On Constraints in First-Order Optimization: A View from Non-Smooth Dynamical Systems
Michael Muehlebach, Michael I. Jordan

TL;DR
This paper proposes a novel class of first-order methods for smooth constrained optimization that leverage non-smooth dynamical systems, avoiding projections and allowing infeasible iterates, suitable for large-scale problems with complex constraints.
Contribution
It introduces a new approach that expresses constraints via velocities, enabling optimization over local convex approximations without full feasible set projections.
Findings
Avoids projections over the entire feasible set
Allows iterates to become infeasible during optimization
Suitable for large-scale, nonlinear constrained problems
Abstract
We introduce a class of first-order methods for smooth constrained optimization that are based on an analogy to non-smooth dynamical systems.

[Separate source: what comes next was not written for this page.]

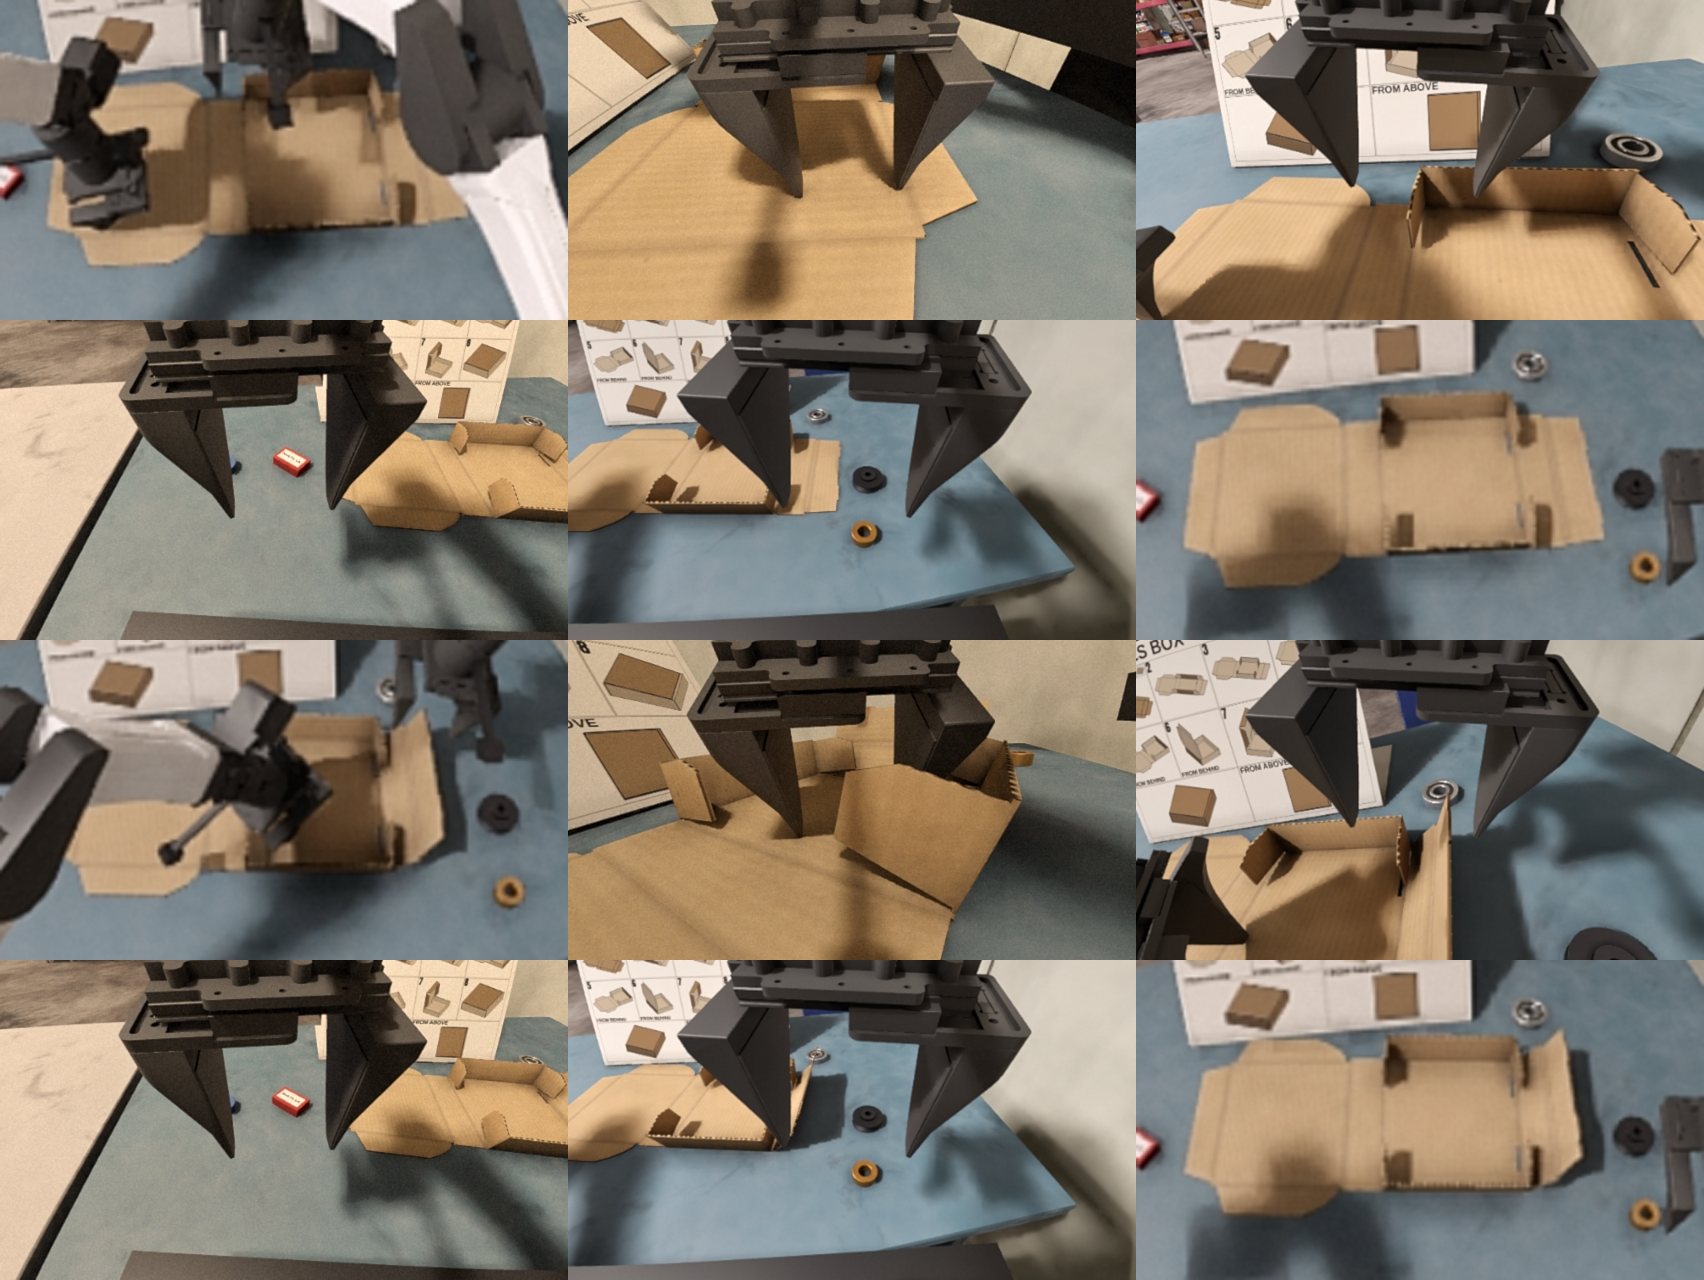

Two distinctive features of our approach are that (i) projections or optimizations over the entire feasible set are avoided, in stark contrast to projected gradient methods or the Frank-Wolfe method, and (ii) iterates are allowed to become infeasible, which differs from active set or feasible direction methods, where the descent motion stops as soon as a new constraint is encountered. The resulting algorithmic procedure is simple to implement even when constraints are nonlinear, and is suitable for large-scale constrained optimization problems in which the feasible set fails to have a simple structure. The key underlying idea is that constraints are expressed in terms of velocities instead of positions, which has the algorithmic consequence that…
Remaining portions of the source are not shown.